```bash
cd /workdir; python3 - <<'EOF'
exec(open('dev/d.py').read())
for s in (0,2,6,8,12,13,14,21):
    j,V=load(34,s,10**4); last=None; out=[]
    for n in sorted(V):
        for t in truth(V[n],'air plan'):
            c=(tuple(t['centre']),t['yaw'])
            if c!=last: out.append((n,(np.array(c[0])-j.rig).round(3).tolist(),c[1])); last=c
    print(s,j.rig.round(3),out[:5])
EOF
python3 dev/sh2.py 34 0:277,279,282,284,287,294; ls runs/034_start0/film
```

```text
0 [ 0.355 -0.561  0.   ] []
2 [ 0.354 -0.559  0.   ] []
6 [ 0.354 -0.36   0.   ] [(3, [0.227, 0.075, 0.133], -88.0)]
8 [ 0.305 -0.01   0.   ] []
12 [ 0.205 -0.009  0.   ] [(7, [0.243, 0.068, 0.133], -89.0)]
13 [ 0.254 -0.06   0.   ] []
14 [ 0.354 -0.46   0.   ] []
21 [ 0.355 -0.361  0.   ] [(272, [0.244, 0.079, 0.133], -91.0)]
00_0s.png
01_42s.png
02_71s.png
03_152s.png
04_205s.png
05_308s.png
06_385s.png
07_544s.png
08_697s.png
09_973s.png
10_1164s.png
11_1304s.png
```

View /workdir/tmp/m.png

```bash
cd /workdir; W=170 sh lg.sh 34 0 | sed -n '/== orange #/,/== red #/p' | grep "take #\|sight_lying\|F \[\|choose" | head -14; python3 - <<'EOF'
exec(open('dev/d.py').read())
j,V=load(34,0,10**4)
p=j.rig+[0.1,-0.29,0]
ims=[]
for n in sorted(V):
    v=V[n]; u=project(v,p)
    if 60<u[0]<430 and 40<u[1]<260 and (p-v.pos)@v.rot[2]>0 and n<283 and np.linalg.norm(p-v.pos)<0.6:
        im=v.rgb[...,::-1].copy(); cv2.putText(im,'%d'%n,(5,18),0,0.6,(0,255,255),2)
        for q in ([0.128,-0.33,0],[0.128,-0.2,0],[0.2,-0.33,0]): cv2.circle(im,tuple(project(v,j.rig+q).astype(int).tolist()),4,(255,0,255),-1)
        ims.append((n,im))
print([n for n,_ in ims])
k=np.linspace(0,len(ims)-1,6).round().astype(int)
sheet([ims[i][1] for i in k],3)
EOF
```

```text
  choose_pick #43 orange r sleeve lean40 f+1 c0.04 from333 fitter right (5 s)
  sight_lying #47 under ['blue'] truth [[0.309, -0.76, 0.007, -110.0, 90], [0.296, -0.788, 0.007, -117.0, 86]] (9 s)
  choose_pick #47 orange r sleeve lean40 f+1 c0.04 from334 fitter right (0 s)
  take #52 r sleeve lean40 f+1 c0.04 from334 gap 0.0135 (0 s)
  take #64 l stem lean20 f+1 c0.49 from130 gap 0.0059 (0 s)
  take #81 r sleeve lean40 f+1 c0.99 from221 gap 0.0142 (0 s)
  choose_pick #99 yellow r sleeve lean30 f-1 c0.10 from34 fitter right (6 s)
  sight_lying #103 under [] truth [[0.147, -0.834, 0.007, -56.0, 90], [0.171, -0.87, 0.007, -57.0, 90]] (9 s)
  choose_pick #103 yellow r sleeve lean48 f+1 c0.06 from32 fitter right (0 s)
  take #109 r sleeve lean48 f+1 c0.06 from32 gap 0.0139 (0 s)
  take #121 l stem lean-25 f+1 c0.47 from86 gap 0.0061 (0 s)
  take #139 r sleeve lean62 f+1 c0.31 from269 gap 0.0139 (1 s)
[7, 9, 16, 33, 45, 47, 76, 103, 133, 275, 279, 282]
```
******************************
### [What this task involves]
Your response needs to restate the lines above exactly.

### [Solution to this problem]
```bash
cd /workdir; python3 - <<'EOF'
exec(open('dev/d.py').read())
for s in (0,2,6,8,12,13,14,21):
    j,V=load(34,s,10**4); last=None; out=[]
    for n in sorted(V):
        for t in truth(V[n],'air plan'):
            c=(tuple(t['centre']),t['yaw'])
            if c!=last: out.append((n,(np.array(c[0])-j.rig).round(3).tolist(),c[1])); last=c
    print(s,j.rig.round(3),out[:5])
EOF
python3 dev/sh2.py 34 0:277,279,282,284,287,294; ls runs/034_start0/film
```

```text
0 [ 0.355 -0.561  0.   ] []
2 [ 0.354 -0.559  0.   ] []
6 [ 0.354 -0.36   0.   ] [(3, [0.227, 0.075, 0.133], -88.0)]
8 [ 0.305 -0.01   0.   ] []
12 [ 0.205 -0.009  0.   ] [(7, [0.243, 0.068, 0.133], -89.0)]
13 [ 0.254 -0.06   0.   ] []
14 [ 0.354 -0.46   0.   ] []
21 [ 0.355 -0.361  0.   ] [(272, [0.244, 0.079, 0.133], -91.0)]
00_0s.png
01_42s.png
02_71s.png
03_152s.png
04_205s.png
05_308s.png
06_385s.png
07_544s.png
08_697s.png
09_973s.png
10_1164s.png
11_1304s.png
```

View /workdir/tmp/m.png

```bash
cd /workdir; W=170 sh lg.sh 34 0 | sed -n '/== orange #/,/== red #/p' | grep "take #\|sight_lying\|F \[\|choose" | head -14; python3 - <<'EOF'
exec(open('dev/d.py').read())
j,V=load(34,0,10**4)
p=j.rig+[0.1,-0.29,0]
ims=[]
for n in sorted(V):
    v=V[n]; u=project(v,p)
    if 60<u[0]<430 and 40<u[1]<260 and (p-v.pos)@v.rot[2]>0 and n<283 and np.linalg.norm(p-v.pos)<0.6:
        im=v.rgb[...,::-1].copy(); cv2.putText(im,'%d'%n,(5,18),0,0.6,(0,255,255),2)
        for q in ([0.128,-0.33,0],[0.128,-0.2,0],[0.2,-0.33,0]): cv2.circle(im,tuple(project(v,j.rig+q).astype(int).tolist()),4,(255,0,255),-1)
        ims.append((n,im))
print([n for n,_ in ims])
k=np.linspace(0,len(ims)-1,6).round().astype(int)
sheet([ims[i][1] for i in k],3)
EOF
```

```text
  choose_pick #43 orange r sleeve lean40 f+1 c0.04 from333 fitter right (5 s)
  sight_lying #47 under ['blue'] truth [[0.309, -0.76, 0.007, -110.0, 90], [0.296, -0.788, 0.007, -117.0, 86]] (9 s)
  choose_pick #47 orange r sleeve lean40 f+1 c0.04 from334 fitter right (0 s)
  take #52 r sleeve lean40 f+1 c0.04 from334 gap 0.0135 (0 s)
  take #64 l stem lean20 f+1 c0.49 from130 gap 0.0059 (0 s)
  take #81 r sleeve lean40 f+1 c0.99 from221 gap 0.0142 (0 s)
  choose_pick #99 yellow r sleeve lean30 f-1 c0.10 from34 fitter right (6 s)
  sight_lying #103 under [] truth [[0.147, -0.834, 0.007, -56.0, 90], [0.171, -0.87, 0.007, -57.0, 90]] (9 s)
  choose_pick #103 yellow r sleeve lean48 f+1 c0.06 from32 fitter right (0 s)
  take #109 r sleeve lean48 f+1 c0.06 from32 gap 0.0139 (0 s)
  take #121 l stem lean-25 f+1 c0.47 from86 gap 0.0061 (0 s)
  take #139 r sleeve lean62 f+1 c0.31 from269 gap 0.0139 (1 s)
[7, 9, 16, 33, 45, 47, 76, 103, 133, 275, 279, 282]
```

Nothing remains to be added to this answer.